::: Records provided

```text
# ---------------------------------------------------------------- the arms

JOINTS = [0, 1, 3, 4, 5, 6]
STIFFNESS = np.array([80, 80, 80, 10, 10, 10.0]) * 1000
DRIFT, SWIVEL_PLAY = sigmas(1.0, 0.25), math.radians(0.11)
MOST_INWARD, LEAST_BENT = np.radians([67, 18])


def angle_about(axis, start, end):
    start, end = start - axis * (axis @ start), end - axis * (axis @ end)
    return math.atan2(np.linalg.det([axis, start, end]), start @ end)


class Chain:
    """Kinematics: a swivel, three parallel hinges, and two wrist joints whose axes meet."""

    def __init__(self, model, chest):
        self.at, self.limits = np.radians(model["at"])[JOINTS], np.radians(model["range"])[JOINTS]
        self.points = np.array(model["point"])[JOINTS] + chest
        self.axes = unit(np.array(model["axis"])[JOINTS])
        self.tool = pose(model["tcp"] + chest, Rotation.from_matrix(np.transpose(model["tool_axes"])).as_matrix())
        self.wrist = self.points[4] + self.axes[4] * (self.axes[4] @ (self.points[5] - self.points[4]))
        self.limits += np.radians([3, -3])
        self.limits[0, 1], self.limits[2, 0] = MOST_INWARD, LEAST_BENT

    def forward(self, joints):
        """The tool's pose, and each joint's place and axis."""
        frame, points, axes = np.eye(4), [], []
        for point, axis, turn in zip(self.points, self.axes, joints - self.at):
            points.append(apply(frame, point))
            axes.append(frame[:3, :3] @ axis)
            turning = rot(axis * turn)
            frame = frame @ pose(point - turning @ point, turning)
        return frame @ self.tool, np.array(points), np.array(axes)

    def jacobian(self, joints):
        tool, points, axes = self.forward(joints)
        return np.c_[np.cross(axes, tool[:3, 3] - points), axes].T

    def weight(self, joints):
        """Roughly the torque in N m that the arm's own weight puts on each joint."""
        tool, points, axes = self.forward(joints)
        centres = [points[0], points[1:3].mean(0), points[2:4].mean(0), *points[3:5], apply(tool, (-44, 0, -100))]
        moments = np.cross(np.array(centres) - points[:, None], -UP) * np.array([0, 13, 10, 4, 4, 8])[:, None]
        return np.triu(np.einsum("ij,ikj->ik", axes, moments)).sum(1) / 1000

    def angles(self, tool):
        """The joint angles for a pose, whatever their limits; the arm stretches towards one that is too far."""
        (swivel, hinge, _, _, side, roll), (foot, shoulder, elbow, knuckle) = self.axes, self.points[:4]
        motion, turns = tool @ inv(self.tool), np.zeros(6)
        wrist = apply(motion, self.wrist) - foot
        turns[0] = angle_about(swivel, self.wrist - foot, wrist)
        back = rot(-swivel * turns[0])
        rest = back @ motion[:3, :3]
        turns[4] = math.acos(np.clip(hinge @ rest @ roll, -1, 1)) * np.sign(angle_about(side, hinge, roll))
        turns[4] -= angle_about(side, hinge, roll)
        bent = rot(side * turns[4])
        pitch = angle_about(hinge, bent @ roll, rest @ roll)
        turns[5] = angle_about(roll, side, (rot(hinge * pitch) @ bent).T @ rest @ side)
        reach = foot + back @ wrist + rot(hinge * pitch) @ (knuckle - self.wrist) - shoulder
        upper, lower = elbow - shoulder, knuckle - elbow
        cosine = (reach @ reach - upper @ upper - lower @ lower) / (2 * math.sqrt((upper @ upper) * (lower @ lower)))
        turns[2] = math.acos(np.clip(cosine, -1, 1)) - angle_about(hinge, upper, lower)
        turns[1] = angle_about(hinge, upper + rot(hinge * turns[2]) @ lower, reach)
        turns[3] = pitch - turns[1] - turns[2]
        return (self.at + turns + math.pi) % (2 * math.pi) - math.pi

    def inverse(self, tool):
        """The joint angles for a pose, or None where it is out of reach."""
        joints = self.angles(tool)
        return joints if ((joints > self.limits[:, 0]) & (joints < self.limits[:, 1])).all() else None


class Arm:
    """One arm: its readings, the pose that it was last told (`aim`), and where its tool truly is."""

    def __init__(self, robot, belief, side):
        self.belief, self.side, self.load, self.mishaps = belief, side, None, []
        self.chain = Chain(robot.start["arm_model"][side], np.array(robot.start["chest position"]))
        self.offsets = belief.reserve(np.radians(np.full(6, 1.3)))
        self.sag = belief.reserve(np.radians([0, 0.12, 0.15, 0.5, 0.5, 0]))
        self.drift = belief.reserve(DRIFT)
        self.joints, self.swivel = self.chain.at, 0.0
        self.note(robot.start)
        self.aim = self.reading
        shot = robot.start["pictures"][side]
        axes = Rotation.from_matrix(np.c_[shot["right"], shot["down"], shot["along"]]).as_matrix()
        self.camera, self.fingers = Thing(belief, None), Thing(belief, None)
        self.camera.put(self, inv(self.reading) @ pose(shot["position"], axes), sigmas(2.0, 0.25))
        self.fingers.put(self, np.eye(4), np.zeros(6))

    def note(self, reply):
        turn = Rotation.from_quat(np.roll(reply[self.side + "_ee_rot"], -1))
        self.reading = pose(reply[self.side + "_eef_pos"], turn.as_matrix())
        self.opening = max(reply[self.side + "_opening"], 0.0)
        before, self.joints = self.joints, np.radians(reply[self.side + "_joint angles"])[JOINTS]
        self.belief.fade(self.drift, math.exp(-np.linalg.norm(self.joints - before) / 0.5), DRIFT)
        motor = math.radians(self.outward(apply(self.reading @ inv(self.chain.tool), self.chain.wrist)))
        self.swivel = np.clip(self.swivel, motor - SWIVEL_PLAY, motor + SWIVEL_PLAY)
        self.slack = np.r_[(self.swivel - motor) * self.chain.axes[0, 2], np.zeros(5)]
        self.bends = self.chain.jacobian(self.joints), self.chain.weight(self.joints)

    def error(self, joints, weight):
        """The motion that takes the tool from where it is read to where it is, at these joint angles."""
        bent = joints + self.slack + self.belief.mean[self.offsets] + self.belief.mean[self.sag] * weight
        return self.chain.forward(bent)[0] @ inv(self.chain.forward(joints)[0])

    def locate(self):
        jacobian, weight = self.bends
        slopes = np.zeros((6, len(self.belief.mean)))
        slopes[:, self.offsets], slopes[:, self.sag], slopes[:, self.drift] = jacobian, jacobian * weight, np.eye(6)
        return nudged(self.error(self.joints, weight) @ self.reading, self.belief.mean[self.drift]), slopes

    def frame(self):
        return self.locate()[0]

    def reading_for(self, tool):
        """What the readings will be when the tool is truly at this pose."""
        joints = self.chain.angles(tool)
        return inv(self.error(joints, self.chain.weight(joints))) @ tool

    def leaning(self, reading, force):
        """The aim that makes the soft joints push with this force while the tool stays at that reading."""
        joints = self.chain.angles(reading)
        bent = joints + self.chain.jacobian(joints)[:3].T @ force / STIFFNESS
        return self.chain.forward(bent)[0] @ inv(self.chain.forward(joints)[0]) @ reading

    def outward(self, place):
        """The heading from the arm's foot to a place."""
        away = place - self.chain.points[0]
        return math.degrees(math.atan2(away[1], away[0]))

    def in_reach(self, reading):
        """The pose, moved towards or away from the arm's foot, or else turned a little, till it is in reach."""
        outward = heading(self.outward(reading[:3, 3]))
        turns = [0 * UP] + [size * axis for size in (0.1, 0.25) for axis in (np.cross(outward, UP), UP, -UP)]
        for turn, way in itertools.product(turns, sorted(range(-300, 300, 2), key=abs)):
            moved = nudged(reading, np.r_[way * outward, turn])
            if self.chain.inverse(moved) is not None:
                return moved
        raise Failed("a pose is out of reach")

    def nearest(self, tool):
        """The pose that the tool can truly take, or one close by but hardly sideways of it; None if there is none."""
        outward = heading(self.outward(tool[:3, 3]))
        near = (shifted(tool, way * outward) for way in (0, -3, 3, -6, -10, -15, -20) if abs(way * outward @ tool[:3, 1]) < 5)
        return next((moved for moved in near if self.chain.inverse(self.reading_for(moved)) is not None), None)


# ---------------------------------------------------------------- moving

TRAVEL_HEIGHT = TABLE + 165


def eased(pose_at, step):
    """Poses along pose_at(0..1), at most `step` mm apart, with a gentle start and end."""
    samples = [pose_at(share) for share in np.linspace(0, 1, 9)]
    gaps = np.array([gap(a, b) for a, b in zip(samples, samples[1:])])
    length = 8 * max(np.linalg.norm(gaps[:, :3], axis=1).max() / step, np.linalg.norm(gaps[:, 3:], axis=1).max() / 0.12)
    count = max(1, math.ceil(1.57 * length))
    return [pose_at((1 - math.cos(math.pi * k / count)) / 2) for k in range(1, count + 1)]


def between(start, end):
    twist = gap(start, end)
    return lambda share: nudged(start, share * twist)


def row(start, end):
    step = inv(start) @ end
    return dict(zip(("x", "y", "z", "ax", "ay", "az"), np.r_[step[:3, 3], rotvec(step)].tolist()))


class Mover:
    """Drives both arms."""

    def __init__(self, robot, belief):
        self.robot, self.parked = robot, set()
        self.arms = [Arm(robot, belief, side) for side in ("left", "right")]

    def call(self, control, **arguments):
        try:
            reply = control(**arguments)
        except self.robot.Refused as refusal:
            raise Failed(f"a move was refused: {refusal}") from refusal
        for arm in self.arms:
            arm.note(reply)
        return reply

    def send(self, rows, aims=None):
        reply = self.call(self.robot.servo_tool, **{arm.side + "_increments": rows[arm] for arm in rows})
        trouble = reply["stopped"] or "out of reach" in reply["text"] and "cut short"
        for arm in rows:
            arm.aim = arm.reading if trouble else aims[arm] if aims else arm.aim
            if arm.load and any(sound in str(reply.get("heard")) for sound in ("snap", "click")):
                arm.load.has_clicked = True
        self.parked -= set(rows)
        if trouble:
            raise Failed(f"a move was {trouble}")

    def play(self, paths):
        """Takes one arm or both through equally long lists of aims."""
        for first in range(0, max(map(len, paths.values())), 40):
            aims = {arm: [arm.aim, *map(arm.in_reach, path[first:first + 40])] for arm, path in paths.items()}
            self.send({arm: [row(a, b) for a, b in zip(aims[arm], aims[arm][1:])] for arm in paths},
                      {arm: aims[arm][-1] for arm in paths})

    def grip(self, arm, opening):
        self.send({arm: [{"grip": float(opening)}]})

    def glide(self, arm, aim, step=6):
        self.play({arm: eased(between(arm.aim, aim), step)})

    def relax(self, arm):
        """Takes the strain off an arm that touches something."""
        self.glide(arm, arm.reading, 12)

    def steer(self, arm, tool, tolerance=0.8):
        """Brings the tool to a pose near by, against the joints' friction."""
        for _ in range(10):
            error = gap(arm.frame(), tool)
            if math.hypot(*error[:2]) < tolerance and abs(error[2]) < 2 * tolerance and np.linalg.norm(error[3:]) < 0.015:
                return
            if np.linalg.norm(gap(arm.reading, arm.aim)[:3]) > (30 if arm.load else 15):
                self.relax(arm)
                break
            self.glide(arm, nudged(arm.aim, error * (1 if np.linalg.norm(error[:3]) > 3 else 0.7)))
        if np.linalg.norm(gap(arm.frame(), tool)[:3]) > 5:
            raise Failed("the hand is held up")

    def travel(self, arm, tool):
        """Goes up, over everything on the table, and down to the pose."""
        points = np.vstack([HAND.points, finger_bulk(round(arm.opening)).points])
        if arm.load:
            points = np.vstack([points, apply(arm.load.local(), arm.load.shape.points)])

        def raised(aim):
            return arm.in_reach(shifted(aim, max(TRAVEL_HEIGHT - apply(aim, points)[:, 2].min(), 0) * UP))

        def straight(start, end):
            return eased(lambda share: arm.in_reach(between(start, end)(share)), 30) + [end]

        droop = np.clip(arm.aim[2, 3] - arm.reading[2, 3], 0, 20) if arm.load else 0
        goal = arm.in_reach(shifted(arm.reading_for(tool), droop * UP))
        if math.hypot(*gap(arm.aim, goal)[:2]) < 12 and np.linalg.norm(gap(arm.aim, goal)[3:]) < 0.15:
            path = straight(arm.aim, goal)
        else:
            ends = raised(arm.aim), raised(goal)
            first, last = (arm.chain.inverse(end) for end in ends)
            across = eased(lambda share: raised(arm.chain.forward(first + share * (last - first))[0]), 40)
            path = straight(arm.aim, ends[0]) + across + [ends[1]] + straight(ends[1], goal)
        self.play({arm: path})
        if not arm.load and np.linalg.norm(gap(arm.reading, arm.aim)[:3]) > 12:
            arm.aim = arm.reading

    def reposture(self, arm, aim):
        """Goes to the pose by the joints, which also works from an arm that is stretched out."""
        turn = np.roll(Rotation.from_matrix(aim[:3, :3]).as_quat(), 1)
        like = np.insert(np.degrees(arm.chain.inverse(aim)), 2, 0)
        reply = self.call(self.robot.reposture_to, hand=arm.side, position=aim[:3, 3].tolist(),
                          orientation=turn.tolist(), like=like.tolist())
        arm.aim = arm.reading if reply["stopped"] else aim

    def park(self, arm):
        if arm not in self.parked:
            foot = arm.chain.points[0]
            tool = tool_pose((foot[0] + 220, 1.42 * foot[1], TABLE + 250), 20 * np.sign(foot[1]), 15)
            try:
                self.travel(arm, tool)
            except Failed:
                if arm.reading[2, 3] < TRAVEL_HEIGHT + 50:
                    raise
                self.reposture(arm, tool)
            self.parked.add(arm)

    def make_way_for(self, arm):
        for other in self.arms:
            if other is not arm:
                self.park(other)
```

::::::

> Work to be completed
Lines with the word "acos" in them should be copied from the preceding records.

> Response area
        turns[4] = math.acos(np.clip(hinge @ rest @ roll, -1, 1)) * np.sign(angle_about(side, hinge, roll))
        turns[2] = math.acos(np.clip(cosine, -1, 1)) - angle_about(hinge, upper, lower)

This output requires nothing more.